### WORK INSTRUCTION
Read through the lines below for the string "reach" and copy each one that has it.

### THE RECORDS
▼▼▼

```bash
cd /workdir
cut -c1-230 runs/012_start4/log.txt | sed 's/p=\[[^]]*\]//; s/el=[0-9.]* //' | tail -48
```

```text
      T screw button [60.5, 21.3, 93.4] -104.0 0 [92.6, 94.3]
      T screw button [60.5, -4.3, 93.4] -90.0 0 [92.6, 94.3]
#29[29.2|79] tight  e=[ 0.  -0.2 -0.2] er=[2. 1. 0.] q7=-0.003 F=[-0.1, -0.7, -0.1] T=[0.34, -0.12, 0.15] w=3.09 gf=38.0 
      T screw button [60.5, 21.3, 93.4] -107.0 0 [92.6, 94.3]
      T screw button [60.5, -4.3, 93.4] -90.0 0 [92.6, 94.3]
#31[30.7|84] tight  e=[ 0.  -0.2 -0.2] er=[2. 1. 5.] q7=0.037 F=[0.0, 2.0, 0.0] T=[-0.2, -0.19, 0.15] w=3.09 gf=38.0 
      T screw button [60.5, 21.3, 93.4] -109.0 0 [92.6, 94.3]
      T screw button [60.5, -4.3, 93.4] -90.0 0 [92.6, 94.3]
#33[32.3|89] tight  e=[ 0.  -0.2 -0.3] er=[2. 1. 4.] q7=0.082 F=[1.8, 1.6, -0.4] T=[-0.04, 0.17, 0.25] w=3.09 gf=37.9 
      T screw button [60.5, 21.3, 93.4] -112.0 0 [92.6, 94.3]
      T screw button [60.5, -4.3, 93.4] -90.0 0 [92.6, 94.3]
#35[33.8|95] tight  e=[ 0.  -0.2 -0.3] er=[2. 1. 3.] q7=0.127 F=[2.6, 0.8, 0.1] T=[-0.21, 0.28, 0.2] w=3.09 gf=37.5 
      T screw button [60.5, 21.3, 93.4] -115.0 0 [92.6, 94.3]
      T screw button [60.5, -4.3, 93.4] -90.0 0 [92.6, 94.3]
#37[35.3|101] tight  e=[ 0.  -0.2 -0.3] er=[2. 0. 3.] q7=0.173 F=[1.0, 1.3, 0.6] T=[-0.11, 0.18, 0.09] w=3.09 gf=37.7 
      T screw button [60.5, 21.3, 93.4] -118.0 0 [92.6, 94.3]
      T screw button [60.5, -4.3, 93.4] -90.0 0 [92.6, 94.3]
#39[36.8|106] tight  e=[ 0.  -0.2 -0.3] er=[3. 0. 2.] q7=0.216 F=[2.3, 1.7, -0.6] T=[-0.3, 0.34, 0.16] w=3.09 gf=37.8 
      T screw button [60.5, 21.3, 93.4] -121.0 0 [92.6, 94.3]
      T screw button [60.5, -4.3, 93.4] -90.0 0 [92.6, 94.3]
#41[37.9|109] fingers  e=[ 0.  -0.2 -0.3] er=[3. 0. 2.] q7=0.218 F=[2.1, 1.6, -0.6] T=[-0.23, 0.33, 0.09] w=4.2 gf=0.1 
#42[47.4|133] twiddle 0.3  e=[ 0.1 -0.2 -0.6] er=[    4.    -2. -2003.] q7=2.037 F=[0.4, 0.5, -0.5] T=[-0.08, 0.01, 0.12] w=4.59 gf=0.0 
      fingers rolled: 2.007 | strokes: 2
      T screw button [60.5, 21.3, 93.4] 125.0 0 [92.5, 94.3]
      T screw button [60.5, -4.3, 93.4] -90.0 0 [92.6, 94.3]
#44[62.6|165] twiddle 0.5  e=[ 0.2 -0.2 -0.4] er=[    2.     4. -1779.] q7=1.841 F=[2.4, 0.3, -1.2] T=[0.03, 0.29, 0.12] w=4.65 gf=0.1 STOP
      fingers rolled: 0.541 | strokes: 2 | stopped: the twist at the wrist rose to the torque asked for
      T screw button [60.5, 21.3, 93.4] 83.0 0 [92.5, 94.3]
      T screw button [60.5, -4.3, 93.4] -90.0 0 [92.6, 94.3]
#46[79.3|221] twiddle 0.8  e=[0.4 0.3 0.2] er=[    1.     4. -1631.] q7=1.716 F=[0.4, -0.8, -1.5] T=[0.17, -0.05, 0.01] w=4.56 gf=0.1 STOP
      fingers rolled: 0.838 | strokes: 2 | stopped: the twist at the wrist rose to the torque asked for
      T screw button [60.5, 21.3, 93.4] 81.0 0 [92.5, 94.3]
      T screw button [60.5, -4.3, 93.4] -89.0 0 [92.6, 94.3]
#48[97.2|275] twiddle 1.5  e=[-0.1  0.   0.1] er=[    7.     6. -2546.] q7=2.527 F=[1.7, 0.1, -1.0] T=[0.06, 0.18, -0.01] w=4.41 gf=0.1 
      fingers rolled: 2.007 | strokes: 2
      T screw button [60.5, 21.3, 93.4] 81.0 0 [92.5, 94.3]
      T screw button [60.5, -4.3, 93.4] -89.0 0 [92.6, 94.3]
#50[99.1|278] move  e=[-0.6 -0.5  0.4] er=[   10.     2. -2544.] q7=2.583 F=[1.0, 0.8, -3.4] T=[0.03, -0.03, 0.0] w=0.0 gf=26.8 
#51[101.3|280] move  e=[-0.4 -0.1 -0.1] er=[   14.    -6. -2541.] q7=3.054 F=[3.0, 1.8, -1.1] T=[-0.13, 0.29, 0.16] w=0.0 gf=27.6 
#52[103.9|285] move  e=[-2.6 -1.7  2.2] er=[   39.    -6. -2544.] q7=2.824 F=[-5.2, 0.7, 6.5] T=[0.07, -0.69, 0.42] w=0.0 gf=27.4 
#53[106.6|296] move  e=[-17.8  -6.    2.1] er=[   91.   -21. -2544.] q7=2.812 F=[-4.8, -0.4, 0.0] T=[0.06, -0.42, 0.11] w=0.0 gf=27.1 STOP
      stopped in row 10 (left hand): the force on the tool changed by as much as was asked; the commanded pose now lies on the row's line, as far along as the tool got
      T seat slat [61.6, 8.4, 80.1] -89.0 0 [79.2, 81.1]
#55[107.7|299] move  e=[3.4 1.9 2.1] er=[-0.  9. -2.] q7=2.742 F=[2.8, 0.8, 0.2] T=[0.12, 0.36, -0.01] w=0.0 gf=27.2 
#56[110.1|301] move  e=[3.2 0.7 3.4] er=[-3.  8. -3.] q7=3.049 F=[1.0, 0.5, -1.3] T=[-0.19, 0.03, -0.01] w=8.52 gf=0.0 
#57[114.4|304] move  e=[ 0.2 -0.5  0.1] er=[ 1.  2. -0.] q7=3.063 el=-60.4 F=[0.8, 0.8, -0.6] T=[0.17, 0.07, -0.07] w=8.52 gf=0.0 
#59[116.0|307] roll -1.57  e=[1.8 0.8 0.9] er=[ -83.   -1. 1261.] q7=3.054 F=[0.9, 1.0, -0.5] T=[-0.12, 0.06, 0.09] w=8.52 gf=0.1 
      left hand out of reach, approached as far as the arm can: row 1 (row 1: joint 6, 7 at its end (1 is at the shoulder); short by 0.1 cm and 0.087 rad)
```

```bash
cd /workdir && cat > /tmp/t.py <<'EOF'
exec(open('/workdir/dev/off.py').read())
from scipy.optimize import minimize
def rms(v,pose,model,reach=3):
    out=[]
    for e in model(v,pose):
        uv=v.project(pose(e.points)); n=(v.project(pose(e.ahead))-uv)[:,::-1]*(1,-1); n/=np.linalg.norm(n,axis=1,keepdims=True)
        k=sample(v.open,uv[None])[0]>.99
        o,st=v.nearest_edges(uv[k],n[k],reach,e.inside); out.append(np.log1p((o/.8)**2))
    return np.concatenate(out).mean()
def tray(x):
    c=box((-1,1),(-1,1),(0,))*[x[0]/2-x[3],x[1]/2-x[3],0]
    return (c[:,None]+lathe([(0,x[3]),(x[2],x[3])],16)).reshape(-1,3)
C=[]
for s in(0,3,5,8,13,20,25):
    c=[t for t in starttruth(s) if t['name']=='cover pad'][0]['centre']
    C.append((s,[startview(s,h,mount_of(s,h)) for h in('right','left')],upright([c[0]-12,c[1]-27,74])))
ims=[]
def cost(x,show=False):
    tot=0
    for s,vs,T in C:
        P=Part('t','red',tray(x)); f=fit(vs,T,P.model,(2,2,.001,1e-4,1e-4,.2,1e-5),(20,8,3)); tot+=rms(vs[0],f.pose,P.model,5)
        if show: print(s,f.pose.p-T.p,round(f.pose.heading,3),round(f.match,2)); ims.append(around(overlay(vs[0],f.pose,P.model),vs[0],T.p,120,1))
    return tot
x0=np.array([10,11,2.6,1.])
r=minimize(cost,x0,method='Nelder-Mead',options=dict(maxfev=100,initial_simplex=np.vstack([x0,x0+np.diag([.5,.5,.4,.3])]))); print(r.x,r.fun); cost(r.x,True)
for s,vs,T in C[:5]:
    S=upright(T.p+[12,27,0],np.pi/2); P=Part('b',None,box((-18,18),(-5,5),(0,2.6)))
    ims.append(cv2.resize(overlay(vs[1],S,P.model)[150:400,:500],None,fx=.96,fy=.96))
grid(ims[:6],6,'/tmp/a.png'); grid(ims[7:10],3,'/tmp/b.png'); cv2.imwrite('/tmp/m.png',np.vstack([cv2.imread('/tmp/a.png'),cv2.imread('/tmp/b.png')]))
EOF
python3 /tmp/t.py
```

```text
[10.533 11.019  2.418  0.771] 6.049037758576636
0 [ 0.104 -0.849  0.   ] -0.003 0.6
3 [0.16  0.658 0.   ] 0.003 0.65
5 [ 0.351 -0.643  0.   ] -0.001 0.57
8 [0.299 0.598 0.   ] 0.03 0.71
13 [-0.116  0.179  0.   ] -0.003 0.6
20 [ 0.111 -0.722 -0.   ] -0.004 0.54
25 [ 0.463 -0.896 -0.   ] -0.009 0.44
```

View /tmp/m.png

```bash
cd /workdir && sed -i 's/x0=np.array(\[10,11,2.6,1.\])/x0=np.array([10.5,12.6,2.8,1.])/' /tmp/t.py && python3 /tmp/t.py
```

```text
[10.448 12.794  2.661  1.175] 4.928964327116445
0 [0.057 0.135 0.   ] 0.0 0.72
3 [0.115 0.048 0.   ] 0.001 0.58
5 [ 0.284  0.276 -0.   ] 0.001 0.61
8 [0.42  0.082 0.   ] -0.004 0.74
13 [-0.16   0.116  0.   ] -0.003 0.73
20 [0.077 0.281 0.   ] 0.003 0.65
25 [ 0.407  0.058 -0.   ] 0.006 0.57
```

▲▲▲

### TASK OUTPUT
      left hand out of reach, approached as far as the arm can: row 1 (row 1: joint 6, 7 at its end (1 is at the shoulder); short by 0.1 cm and 0.087 rad)
def rms(v,pose,model,reach=3):
        o,st=v.nearest_edges(uv[k],n[k],reach,e.inside); out.append(np.log1p((o/.8)**2))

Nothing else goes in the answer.